Can't say anything about soundcard, but the A64 and Chaintech board should be great. However, if the 3200+ is a Clawhammer (1024KB L2 cache, 2GHz), you may as well get the 3000+ Newcastle (512KB L2 cache, 2GHz), as the performance difference is quite minimal. If it is a Newcastle 3200+ (512KB L2 cache, 2.2GHz), then awesome. The additional 200MHz gives more performance than the extra cache.
The motherboard you've selected should be fine. I'm rather partial to SiS for instanely reliable drivers, but currently there are no really nice mobos with their chipsets for AMD CPUs, so the NF3.
-Video: A Built by ATI 9600 (fanless) would be good, or a Sapphire Ultimate (Zalman heatpipe cooler, fanless), OR a low-end/midrange Leadtek if you want NVidia, also fanless (others are fine, too, but Leadtek uses bigger heatsinks on the fanless ones than most). If you are a gamer, a Sapphire 9600 Pro Ultimate would be the perfect card for quiet at a nice price. Passive, not too expensive, and good mid-range performance. You get what you pay for going for more, but if you aren't into high resolutions (1280x1024+) or anti-aliasing and anisotropic filtering, it should be enough.
-Case: Antec SLK3700-AMB or Sonata, for ease. The Evercase E4252 is great as well, but does require some work to quiet down. Not a terrible lot of work, but a little more than replacing case fans.
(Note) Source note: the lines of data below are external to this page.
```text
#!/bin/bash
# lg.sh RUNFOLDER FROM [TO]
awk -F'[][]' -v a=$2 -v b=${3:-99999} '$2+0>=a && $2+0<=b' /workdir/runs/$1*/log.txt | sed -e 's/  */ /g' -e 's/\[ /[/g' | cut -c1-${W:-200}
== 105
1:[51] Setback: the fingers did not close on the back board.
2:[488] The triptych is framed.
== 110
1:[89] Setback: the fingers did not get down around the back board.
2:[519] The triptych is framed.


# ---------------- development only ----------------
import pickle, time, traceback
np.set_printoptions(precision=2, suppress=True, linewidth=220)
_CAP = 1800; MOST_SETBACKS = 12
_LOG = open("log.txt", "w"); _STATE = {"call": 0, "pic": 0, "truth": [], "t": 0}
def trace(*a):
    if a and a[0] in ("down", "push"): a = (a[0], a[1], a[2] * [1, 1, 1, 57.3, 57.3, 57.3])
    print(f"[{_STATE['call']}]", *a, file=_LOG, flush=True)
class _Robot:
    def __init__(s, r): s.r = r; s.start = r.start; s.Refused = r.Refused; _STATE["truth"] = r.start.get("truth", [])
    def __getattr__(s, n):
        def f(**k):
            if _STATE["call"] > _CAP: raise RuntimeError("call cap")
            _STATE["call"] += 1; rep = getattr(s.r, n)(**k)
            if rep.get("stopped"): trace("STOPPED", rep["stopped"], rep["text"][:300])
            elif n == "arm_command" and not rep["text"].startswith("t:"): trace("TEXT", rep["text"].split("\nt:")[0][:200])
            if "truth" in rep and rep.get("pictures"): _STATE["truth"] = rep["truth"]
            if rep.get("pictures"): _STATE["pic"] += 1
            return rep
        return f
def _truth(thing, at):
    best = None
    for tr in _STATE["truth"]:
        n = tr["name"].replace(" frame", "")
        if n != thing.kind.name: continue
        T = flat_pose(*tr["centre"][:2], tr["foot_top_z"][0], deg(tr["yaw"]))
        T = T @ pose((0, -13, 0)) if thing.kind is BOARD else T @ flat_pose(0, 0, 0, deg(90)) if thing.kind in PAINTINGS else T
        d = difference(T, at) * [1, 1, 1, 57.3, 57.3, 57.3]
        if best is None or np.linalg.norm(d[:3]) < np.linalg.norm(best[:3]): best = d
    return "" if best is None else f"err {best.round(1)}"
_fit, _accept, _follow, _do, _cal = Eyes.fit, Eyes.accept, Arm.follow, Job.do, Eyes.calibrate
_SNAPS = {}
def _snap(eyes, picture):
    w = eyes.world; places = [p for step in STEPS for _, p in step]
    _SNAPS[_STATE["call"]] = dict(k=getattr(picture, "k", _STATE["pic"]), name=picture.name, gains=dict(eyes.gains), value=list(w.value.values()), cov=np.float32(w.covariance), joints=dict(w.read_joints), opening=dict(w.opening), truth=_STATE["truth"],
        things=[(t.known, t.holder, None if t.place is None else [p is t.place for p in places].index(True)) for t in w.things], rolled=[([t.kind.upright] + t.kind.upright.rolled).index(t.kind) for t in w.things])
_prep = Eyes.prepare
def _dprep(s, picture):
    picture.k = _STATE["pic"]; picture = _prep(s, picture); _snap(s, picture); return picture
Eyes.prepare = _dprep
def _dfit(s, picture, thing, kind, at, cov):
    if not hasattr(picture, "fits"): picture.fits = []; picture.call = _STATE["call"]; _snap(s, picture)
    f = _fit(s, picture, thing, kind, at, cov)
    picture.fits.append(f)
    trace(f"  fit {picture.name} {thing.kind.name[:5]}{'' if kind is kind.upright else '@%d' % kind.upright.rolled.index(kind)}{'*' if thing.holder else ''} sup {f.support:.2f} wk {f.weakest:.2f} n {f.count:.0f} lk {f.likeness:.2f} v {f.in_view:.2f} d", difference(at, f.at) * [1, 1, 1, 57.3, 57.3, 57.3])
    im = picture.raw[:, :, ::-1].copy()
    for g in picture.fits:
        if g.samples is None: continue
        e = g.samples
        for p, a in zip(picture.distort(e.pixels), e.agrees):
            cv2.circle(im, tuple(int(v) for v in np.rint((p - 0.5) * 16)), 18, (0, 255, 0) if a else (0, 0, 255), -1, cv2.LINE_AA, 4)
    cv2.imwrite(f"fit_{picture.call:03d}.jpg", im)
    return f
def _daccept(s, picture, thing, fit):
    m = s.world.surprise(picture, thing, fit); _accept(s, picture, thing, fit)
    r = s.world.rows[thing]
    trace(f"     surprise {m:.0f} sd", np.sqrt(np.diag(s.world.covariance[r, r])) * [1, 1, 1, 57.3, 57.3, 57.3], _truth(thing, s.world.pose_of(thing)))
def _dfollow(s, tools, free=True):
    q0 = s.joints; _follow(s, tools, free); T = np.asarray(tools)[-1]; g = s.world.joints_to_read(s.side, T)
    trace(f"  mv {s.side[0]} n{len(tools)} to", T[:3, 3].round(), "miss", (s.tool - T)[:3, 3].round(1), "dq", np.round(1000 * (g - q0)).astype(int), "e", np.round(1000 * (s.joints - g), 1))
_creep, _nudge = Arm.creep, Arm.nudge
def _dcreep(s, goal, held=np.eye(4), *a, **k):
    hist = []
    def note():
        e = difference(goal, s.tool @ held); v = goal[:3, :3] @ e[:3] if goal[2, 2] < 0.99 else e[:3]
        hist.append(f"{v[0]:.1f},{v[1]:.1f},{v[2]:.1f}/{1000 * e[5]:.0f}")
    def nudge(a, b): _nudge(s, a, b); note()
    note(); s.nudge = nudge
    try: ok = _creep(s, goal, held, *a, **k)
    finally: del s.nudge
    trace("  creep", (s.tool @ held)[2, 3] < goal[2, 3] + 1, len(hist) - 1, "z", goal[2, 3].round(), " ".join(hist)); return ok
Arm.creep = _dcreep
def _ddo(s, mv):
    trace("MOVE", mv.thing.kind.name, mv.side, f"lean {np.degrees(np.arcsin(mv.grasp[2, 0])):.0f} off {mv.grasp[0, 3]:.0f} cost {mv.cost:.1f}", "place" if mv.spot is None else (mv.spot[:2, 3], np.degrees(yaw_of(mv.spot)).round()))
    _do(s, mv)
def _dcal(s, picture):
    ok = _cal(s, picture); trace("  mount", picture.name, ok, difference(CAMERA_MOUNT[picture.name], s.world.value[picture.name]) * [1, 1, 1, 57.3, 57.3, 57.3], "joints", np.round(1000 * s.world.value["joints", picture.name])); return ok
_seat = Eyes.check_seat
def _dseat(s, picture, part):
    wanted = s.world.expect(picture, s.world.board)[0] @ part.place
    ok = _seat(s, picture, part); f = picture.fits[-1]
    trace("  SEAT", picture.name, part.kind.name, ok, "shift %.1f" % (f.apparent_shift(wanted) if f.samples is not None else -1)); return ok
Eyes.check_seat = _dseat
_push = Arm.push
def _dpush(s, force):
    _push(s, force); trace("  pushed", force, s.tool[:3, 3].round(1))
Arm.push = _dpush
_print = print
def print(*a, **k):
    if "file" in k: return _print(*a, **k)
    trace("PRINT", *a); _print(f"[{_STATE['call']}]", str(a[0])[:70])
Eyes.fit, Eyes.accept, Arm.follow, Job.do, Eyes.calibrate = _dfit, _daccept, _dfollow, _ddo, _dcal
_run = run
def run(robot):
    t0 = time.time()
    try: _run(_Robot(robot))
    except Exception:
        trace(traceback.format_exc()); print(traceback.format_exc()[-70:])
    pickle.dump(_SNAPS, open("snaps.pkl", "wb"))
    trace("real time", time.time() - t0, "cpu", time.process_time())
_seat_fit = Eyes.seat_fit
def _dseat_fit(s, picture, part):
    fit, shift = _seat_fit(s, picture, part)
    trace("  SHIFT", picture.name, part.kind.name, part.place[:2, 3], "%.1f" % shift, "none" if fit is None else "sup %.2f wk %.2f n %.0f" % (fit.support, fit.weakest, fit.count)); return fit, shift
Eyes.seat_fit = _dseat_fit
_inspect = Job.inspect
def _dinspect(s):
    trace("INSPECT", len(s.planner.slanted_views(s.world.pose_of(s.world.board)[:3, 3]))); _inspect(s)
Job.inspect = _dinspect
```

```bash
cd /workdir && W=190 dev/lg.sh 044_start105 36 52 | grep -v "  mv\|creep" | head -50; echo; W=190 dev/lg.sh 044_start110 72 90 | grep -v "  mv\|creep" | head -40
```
-PSU: If you go with the Evercase or another case, (check out SPCR forums for more on the cases), get a better PSU than they come with. A good quiet one would be the Fortron/Sparkle FSP-300-???. You can spend more and get truly silent ones, if you wish. Also, wattage means jack. A nice 300w like the Fortron, Enermax, Antec, etc. will be much more capable than the cheap 550w ones you can find around. Again, check Silent PC Review.
-Case fans: Panaflo L or Papst. If these are too loud, a fan controller to undervolt them.
-Internet: if you have an external cable or DSL modem, the onboard LAN from the motherboard will do. HOWEVER, you want to get a router. A router will have a basic firewall built in, which is practically a necessity for internet-connected machines now.
-HDD: Whenever it comes to a new drive, forget IBM. Seagates are pretty quiet, and now have 5-year warranties. Just FYI

.
-CPU HS/F. The retail heatsinks aren't bad for AMD anymore, but hardly quiet, either. A Zalman radial flower (any of them that work with the A64s) would be a great choice (but will not fit in a lot of cases), or a Thermalright or Alpha heatsink and Panaflo L, but generally you'll get better performance at lower fan voltages with the Zalman. The exception to this appears to be the Coolermaster Hyper6, but it is heavy and would give a lot of torque to the motherboard, and to top that off, would cost more ($50 USD + ~$7 USD for quiet fan vs. $35 USD for any but the newest Zalman radial flower) and be harder to install.